Łucznik aż się zatrzymał. Zrazu uniósł brwi ze zdziwieniem, przesunął po nas wzrokiem, zrobił taką minę jakby miał ochotę parsknąć śmiechem lecz w ostatniej chwili zmienił zamiar. Zastanowił się przez moment.
- No dobrze, właśnie przegrałem nieco złota, mogę więc wam pomóc... oczywiście nie za darmo. Moja cena wynosi równe sto sztuk złota oraz połowę łupu. Decydujecie się czy nie?

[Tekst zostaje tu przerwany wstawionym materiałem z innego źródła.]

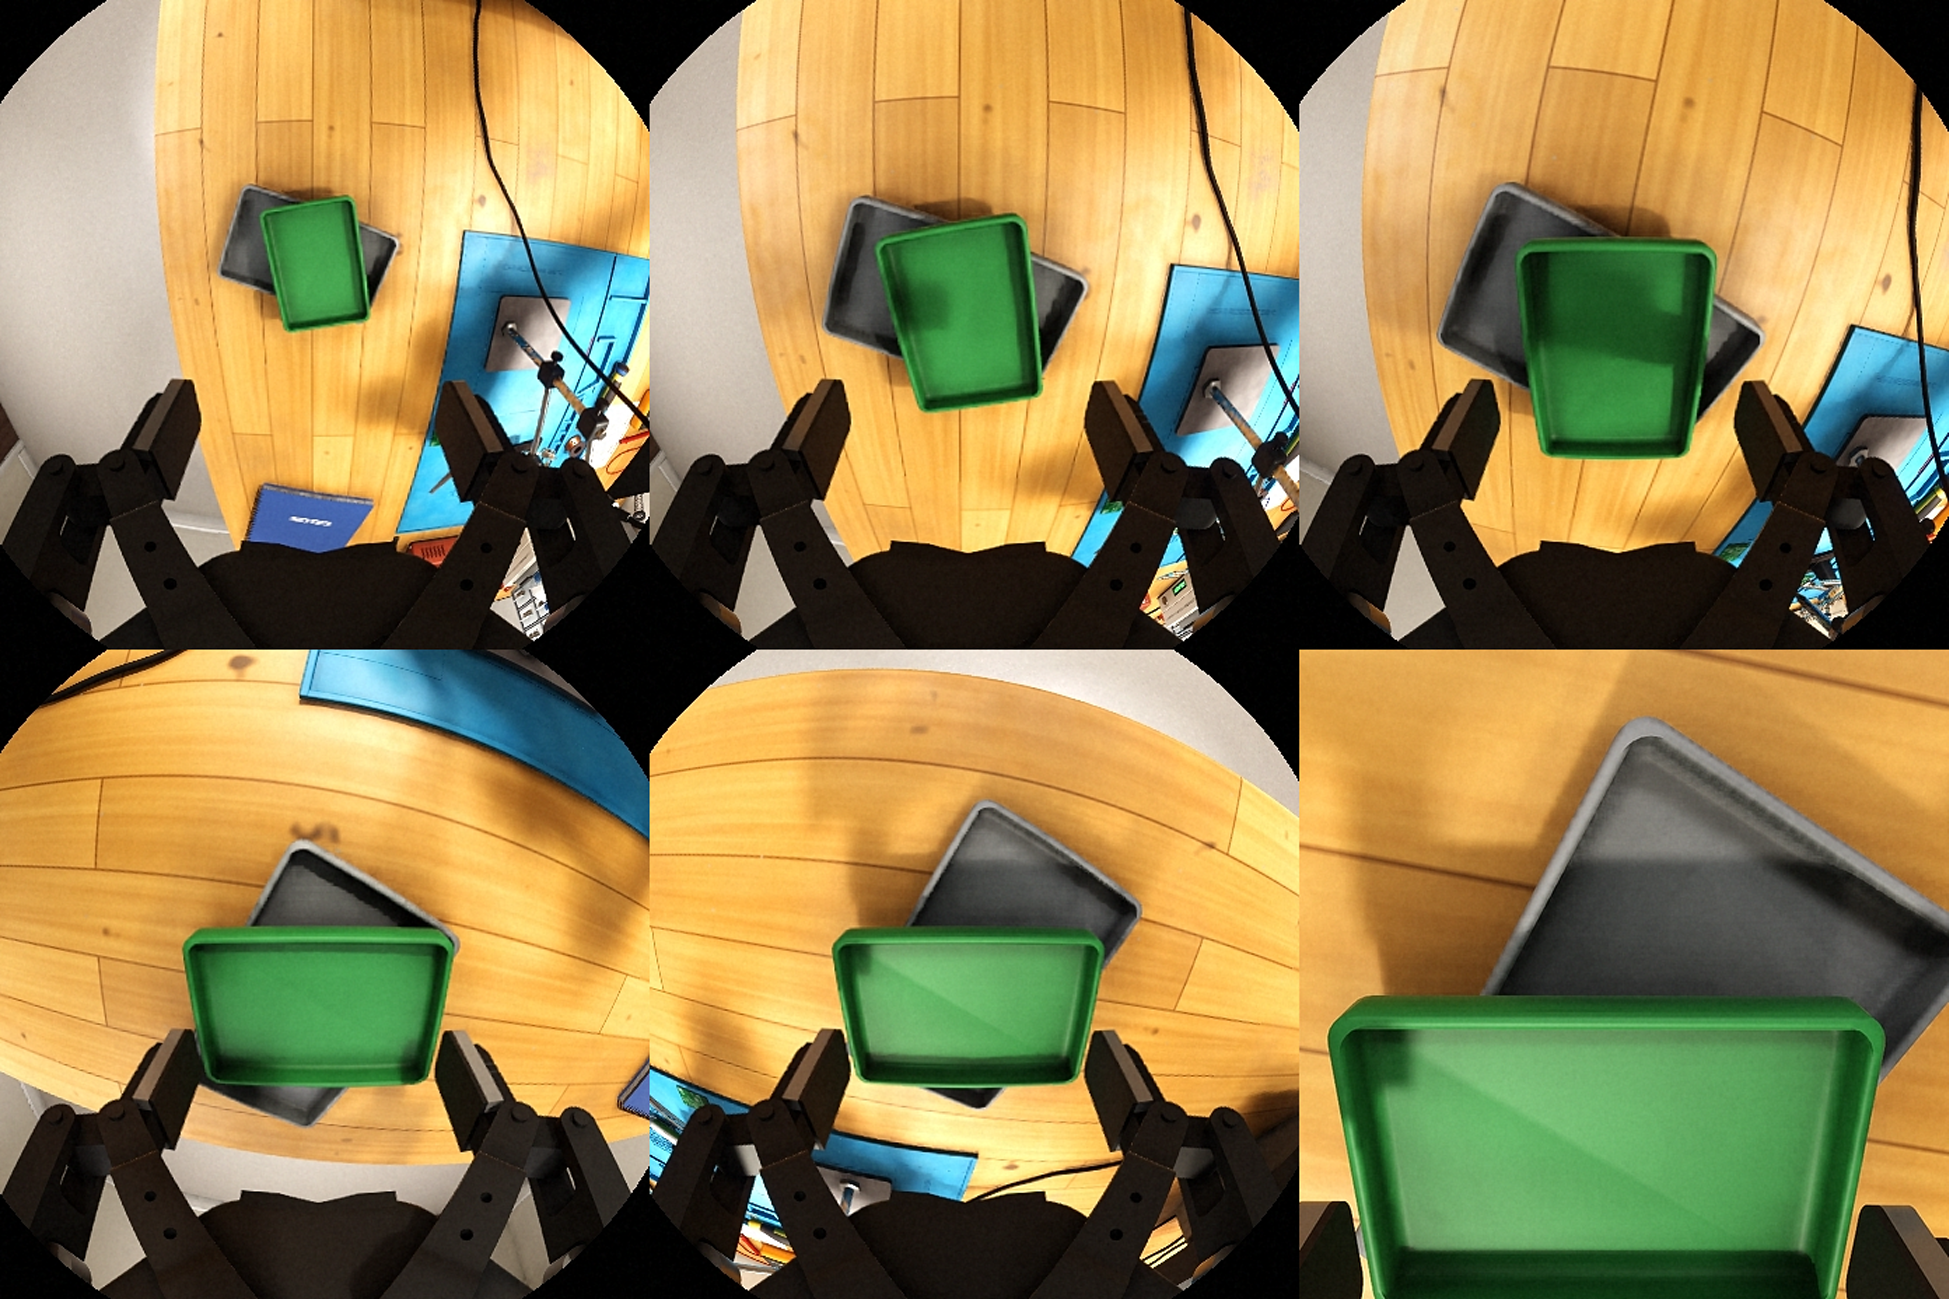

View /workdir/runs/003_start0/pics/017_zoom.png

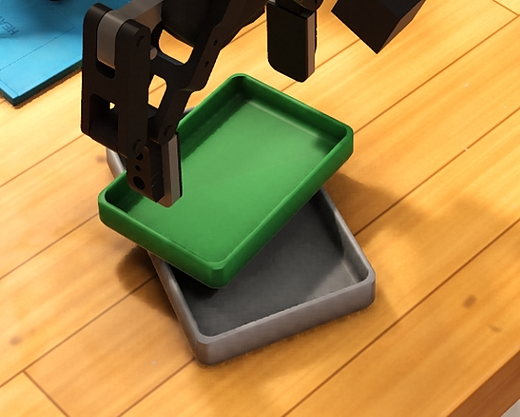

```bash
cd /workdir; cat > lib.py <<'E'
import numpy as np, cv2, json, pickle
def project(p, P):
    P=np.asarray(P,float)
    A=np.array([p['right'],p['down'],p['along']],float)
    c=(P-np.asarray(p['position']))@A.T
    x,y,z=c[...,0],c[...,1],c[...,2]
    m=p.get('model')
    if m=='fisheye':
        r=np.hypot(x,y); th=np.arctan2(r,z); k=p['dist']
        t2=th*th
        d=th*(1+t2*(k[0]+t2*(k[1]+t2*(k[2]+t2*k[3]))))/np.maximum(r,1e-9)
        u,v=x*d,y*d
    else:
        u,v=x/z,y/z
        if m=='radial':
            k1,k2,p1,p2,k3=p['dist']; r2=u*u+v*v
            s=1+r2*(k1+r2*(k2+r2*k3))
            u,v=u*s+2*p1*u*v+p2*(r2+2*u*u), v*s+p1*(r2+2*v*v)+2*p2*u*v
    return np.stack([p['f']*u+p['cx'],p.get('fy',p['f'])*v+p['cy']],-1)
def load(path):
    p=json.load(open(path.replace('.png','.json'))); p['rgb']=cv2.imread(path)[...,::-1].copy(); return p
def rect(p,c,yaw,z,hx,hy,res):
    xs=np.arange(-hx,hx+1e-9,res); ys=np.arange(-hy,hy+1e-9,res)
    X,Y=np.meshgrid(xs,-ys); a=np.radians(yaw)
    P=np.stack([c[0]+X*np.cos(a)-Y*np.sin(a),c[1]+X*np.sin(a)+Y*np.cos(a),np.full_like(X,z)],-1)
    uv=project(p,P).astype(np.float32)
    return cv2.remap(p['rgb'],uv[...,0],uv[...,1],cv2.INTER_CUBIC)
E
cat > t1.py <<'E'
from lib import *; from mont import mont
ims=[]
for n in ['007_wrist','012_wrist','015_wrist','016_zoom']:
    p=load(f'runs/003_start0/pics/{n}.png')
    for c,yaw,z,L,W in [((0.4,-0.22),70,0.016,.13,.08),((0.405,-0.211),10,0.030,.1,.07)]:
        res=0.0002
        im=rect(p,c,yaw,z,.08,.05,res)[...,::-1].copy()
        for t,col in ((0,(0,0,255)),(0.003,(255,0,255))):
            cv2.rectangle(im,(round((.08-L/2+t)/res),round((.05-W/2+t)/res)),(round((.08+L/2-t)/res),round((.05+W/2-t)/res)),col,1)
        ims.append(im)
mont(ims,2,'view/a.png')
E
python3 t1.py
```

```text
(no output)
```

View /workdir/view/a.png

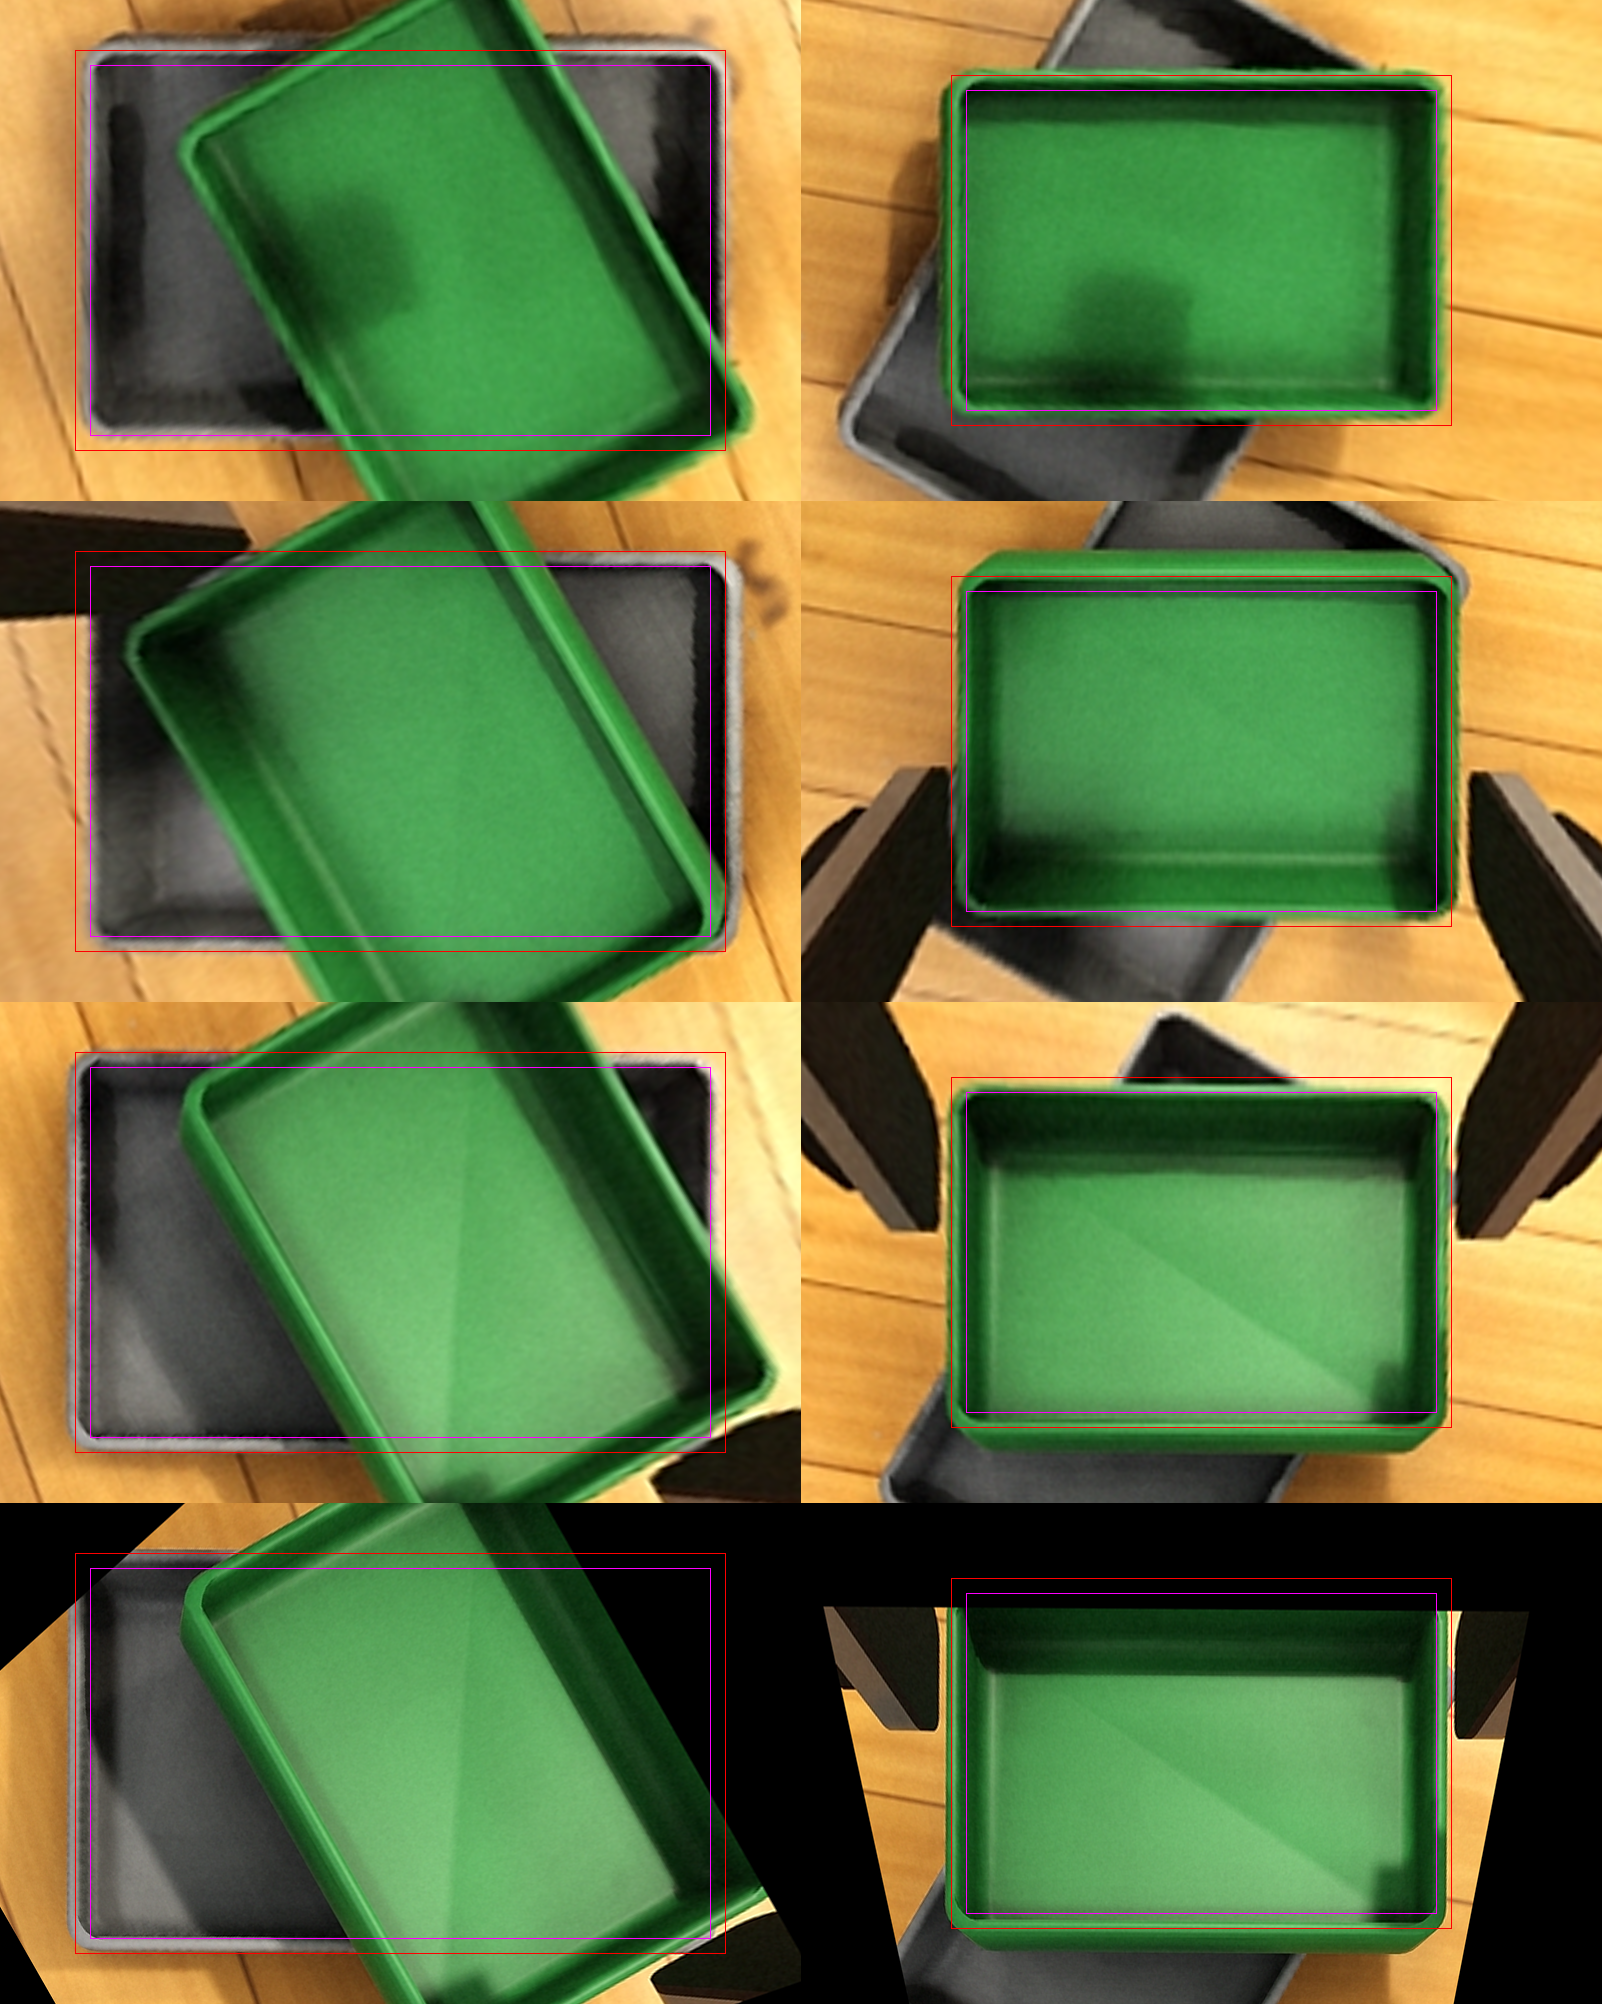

Zamilkliśmy. Cena była bardzo wysoka, choć z drugiej strony otwierała się przed nami niepowtarzalna szansa na wielką przygodę. Zajrzałem do swej sakiewki, próbując policzyć podzwaniające w niej monety.
Może tym razem to ja będę mógł olśnić Amber opowieścią, pomyślałem.